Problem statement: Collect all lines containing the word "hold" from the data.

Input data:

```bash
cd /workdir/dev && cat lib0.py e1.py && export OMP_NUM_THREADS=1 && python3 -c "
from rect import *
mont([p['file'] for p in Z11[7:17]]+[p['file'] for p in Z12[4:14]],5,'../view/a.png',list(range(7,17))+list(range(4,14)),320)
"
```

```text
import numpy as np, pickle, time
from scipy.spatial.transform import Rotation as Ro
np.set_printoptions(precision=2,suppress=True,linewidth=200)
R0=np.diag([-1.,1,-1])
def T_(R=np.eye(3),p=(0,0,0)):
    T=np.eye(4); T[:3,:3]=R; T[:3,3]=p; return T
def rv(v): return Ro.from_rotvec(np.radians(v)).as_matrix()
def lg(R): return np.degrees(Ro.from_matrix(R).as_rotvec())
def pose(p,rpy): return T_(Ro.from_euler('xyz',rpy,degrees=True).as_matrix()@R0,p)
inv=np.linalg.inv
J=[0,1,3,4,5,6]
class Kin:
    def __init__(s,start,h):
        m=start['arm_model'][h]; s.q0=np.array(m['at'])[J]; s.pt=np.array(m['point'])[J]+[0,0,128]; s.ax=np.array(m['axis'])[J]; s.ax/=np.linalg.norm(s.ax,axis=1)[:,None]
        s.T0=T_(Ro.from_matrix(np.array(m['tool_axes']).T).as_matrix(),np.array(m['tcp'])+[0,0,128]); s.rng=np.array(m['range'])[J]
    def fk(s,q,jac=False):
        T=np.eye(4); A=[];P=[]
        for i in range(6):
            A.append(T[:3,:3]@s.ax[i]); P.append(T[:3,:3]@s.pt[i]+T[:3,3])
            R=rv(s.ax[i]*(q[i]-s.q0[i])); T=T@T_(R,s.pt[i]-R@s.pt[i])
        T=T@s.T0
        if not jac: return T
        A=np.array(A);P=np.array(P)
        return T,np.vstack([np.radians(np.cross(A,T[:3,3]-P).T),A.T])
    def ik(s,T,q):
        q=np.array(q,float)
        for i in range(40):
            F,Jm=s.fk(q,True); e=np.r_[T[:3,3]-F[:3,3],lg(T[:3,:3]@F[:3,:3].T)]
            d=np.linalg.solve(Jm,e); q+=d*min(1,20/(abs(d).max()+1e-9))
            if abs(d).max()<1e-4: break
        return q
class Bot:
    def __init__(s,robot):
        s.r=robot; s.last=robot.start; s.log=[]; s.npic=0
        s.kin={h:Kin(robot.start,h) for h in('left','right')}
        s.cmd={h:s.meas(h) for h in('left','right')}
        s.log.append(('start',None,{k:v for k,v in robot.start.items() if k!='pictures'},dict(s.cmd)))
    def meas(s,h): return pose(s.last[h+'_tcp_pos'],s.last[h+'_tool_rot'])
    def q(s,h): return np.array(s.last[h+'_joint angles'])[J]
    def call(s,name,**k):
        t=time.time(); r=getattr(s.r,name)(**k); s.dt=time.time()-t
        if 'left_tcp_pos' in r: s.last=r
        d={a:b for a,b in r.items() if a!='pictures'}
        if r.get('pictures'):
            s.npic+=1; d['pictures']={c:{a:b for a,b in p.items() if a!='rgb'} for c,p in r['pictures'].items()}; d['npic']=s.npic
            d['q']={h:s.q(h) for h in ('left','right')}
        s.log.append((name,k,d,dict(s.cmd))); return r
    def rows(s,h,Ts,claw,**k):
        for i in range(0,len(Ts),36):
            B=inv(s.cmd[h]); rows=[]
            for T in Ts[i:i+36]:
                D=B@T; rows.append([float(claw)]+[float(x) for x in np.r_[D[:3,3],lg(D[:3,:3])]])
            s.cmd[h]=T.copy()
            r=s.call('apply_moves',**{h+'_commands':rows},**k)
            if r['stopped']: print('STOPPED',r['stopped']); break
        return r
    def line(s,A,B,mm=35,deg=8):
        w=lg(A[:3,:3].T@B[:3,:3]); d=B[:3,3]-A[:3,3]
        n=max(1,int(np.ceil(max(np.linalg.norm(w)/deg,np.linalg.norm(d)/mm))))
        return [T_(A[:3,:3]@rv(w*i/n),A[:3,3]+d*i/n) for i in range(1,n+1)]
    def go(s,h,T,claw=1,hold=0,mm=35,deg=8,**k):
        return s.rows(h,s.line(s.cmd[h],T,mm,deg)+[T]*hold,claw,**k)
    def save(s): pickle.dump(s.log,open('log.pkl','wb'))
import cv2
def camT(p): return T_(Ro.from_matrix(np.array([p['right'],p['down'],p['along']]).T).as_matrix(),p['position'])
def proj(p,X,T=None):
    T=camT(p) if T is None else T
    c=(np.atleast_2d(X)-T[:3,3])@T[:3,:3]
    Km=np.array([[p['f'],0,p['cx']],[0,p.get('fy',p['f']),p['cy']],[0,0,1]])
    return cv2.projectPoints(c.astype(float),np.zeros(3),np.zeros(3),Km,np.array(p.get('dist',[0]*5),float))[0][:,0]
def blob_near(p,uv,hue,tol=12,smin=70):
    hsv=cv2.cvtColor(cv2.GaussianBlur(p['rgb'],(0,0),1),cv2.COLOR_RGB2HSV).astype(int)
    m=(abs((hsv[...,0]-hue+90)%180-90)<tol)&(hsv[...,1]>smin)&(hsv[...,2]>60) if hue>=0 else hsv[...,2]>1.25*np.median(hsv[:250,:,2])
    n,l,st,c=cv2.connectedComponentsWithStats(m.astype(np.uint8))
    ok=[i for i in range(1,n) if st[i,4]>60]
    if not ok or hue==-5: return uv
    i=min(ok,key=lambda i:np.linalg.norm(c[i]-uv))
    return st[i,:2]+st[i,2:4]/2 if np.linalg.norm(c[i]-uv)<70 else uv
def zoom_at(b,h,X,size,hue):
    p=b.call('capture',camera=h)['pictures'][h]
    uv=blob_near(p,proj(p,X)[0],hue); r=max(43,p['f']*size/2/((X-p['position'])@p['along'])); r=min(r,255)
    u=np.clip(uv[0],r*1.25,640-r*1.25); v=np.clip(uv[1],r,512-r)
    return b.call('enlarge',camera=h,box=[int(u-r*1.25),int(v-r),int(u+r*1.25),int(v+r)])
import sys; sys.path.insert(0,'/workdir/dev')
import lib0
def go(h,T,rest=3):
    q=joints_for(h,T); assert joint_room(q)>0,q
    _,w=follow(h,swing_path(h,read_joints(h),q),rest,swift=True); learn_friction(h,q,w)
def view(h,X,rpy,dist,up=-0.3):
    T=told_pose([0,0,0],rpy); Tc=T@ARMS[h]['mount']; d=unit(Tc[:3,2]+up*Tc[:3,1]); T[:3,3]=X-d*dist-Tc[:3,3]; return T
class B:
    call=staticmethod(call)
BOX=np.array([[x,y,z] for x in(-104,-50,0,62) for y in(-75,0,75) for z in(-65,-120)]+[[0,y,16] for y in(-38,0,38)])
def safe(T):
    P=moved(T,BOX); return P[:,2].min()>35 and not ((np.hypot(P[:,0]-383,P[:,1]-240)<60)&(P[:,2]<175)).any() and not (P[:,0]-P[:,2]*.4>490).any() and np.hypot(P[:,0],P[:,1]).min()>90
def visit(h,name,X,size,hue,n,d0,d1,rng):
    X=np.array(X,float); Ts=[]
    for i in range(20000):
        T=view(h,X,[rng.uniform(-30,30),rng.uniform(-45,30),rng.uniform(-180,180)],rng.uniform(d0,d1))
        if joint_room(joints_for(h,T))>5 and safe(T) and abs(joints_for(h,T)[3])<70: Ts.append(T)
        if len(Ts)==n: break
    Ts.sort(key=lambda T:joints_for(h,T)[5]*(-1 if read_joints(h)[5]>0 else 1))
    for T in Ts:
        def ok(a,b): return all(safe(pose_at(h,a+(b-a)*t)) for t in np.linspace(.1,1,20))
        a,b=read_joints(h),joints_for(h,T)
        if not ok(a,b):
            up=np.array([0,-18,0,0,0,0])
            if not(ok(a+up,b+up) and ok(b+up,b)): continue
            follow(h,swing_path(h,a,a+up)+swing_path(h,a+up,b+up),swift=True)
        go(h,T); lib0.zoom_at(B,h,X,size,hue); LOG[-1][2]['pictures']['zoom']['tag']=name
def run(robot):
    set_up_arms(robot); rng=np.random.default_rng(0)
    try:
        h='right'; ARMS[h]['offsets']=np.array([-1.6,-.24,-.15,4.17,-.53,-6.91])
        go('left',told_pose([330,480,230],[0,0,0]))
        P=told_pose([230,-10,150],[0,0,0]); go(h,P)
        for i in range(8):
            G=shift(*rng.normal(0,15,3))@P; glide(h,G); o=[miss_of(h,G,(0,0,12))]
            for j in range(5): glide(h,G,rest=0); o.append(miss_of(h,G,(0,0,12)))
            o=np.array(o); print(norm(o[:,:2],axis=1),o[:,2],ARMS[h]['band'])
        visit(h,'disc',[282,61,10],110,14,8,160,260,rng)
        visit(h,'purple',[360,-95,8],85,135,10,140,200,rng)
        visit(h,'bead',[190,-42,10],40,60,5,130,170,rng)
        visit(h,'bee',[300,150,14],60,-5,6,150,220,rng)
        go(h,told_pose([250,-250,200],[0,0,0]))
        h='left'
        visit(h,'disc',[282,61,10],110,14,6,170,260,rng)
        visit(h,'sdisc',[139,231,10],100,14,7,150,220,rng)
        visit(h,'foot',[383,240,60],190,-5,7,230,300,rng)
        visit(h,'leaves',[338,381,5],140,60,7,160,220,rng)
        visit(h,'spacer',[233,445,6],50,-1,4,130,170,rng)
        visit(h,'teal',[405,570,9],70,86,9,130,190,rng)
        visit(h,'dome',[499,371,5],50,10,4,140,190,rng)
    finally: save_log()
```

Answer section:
    def go(s,h,T,claw=1,hold=0,mm=35,deg=8,**k):
        return s.rows(h,s.line(s.cmd[h],T,mm,deg)+[T]*hold,claw,**k)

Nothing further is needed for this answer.